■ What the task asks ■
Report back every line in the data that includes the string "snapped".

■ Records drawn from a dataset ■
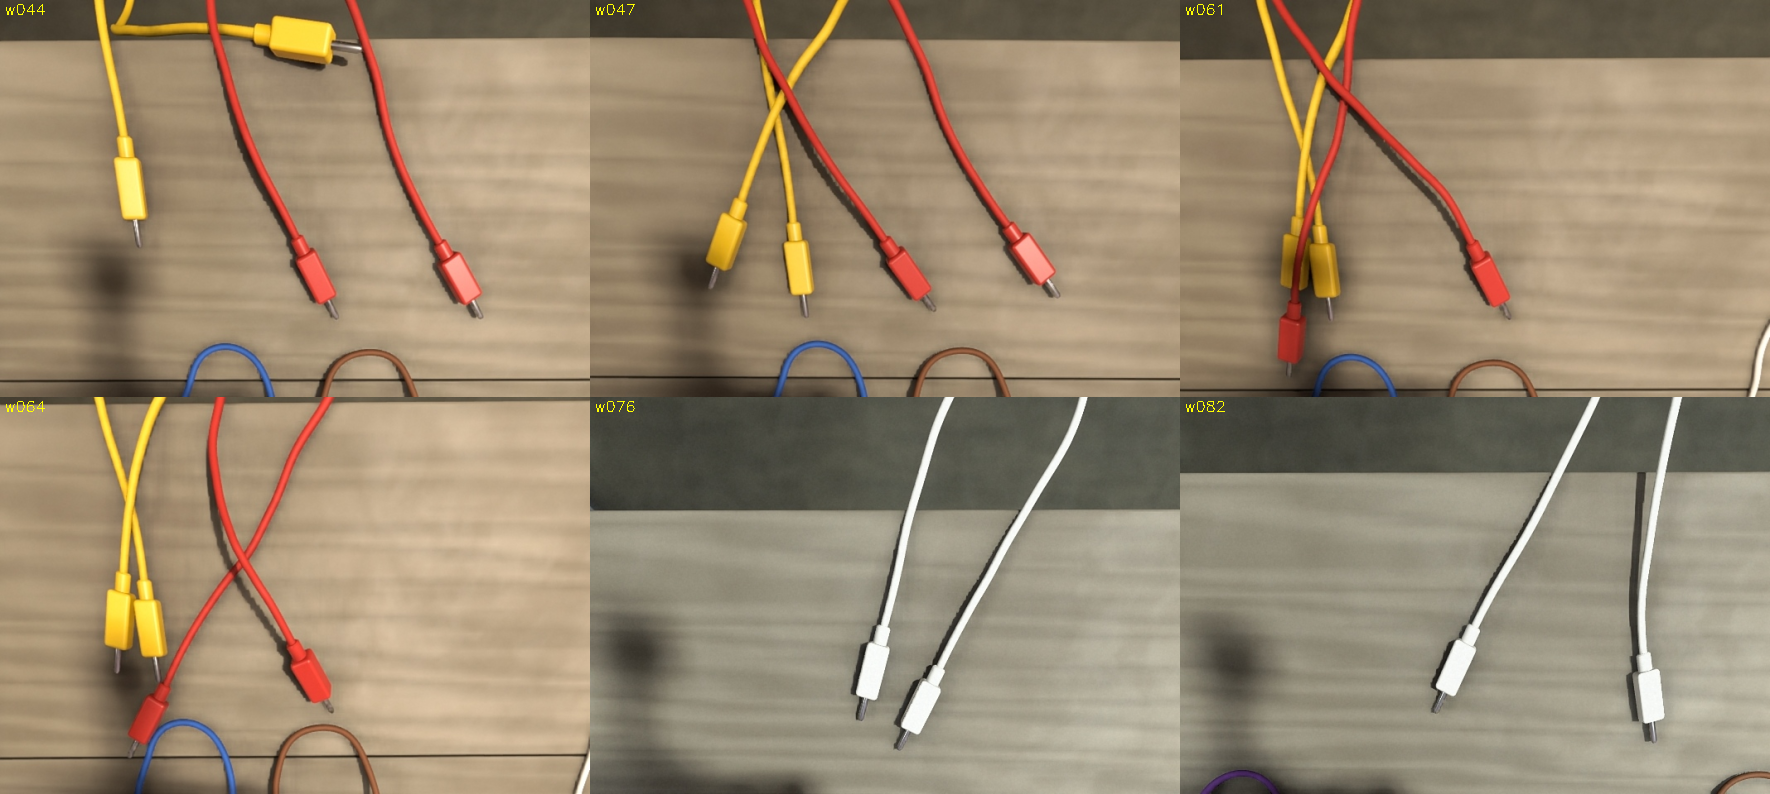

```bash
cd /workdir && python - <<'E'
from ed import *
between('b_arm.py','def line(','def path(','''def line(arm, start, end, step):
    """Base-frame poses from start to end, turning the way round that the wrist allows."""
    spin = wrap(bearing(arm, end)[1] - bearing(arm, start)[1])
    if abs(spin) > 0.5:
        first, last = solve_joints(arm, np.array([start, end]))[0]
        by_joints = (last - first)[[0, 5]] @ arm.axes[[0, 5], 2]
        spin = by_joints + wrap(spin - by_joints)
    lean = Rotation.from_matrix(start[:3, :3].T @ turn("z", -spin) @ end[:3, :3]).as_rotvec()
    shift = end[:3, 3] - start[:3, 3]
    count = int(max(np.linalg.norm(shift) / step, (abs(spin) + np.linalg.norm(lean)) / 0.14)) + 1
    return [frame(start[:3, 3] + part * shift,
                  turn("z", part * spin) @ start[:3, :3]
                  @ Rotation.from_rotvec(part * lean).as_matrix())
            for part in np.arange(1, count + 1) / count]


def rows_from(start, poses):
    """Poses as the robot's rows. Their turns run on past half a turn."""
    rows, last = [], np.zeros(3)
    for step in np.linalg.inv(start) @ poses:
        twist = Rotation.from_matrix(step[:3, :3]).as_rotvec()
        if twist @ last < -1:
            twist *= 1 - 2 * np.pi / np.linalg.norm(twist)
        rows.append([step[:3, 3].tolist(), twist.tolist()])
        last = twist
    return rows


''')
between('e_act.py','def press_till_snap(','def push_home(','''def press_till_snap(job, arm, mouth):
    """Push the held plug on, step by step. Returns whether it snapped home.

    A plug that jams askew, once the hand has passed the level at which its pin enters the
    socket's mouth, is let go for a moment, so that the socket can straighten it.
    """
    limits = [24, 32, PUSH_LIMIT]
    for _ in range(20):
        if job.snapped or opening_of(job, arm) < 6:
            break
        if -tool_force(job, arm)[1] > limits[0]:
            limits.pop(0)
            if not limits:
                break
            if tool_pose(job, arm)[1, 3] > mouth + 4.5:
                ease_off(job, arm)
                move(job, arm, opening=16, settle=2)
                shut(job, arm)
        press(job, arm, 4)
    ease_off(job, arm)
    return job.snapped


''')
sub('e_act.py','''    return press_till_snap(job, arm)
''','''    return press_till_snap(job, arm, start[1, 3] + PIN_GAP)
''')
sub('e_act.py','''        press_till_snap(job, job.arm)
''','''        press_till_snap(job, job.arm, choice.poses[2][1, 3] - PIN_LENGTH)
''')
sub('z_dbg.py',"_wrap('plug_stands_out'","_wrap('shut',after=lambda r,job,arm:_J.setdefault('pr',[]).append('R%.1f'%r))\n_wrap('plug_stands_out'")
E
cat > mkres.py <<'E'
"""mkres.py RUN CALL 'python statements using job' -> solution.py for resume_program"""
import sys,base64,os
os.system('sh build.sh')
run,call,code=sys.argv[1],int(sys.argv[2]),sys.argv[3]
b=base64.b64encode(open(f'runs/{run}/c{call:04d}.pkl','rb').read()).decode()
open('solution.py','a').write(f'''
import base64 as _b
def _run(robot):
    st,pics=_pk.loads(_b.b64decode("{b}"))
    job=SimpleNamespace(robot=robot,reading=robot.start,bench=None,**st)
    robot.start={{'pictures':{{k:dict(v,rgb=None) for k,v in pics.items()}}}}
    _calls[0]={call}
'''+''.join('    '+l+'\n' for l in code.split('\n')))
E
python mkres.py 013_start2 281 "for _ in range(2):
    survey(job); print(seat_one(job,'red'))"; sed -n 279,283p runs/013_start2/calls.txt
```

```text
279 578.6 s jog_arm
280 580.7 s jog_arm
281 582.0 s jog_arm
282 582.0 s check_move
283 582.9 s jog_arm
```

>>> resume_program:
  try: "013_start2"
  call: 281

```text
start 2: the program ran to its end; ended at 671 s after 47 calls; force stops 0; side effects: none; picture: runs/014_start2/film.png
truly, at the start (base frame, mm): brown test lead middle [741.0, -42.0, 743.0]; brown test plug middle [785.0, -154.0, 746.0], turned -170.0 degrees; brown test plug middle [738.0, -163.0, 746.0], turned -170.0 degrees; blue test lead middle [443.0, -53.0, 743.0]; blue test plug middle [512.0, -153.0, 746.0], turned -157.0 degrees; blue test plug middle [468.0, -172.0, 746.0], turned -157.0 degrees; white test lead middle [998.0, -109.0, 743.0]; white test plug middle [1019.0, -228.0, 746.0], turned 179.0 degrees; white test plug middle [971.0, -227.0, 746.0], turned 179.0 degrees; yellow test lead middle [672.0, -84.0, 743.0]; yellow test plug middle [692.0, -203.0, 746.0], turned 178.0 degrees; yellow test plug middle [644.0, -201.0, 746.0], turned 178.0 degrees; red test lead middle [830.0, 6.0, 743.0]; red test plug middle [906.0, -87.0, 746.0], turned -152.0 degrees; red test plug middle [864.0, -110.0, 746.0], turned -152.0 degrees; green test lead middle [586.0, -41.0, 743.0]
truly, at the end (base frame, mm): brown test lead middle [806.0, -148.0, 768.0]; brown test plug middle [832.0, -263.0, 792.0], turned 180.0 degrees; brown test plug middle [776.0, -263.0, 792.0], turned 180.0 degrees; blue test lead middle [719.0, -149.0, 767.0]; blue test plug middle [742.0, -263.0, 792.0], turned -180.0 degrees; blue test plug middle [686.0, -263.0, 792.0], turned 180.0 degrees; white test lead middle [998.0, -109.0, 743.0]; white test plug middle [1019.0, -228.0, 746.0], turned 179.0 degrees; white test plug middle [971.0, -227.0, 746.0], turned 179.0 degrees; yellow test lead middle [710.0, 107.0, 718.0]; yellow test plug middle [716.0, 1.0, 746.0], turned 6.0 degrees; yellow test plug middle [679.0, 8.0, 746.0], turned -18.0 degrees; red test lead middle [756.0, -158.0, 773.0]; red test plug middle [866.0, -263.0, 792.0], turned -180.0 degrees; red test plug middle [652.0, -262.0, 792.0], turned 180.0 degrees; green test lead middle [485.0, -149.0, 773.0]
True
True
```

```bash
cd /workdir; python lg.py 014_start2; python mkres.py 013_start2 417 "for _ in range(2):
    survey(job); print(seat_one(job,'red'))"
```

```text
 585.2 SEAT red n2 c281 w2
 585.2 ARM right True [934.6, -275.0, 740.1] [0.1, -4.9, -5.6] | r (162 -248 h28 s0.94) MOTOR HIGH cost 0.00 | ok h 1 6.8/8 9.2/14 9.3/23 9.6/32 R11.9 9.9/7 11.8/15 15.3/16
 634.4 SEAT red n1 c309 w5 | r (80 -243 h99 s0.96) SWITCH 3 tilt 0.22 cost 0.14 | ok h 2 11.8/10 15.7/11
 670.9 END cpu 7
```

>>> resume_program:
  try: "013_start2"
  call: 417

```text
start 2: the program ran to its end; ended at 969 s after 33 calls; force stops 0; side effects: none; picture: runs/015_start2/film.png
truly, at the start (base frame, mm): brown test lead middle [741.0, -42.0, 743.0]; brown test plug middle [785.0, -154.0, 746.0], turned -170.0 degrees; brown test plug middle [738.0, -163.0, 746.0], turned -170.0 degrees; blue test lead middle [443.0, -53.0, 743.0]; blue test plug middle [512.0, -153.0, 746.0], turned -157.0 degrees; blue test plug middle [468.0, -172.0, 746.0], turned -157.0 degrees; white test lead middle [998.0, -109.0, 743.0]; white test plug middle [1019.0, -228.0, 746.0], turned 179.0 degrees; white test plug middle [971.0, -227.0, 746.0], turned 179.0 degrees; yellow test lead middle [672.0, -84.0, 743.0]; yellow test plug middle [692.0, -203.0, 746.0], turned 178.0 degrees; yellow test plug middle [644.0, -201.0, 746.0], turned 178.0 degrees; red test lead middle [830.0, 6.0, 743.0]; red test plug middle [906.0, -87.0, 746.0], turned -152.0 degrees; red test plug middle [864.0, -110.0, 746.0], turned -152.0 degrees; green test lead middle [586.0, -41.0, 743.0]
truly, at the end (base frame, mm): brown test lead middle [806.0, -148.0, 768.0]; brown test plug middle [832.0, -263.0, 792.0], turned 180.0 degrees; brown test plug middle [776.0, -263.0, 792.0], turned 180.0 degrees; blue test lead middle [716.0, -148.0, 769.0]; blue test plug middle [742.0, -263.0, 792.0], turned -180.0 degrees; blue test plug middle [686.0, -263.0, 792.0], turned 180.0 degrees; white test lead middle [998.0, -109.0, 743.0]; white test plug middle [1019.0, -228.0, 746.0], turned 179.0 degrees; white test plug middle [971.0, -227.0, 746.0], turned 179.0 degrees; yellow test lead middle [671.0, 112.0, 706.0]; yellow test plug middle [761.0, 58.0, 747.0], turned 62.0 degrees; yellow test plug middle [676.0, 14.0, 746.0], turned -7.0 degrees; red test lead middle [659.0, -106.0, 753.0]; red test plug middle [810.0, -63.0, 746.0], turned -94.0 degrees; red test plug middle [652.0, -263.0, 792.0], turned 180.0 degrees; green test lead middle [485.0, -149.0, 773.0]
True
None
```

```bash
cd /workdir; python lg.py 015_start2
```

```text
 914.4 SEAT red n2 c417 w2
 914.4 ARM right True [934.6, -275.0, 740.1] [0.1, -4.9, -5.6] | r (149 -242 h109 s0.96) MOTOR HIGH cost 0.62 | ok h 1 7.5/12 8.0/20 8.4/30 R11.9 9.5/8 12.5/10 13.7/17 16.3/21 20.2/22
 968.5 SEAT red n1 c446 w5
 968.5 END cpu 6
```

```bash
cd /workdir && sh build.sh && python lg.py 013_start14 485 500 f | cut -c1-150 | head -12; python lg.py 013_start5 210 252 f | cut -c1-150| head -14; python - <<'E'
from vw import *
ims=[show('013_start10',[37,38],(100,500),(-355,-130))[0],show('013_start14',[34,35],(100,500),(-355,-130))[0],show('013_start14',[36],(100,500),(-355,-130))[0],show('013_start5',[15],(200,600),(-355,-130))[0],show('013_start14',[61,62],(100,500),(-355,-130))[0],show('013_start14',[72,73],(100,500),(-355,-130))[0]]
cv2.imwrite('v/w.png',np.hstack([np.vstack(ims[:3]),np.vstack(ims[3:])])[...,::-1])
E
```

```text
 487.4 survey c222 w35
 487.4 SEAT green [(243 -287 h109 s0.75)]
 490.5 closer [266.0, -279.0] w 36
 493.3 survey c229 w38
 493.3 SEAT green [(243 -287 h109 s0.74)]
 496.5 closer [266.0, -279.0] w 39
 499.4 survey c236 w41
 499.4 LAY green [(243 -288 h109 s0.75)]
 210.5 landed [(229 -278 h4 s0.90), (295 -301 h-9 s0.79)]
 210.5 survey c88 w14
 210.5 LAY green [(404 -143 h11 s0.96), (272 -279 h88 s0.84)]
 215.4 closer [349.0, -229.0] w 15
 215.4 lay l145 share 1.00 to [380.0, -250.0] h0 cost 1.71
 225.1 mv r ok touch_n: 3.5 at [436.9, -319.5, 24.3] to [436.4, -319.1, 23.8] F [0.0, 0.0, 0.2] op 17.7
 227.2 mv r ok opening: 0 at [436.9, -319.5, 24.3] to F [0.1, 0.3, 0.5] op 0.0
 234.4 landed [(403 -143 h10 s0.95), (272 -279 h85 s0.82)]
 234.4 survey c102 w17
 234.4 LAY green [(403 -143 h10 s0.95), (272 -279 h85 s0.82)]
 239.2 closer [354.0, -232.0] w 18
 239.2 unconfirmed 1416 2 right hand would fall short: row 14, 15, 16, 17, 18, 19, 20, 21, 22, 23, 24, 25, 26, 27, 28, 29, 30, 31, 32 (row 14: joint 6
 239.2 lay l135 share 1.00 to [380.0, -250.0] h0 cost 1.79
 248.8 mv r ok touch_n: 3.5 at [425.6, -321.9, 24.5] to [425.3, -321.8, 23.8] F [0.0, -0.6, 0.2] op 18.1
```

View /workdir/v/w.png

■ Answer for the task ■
    """Push the held plug on, step by step. Returns whether it snapped home.
        if job.snapped or opening_of(job, arm) < 6:
    return job.snapped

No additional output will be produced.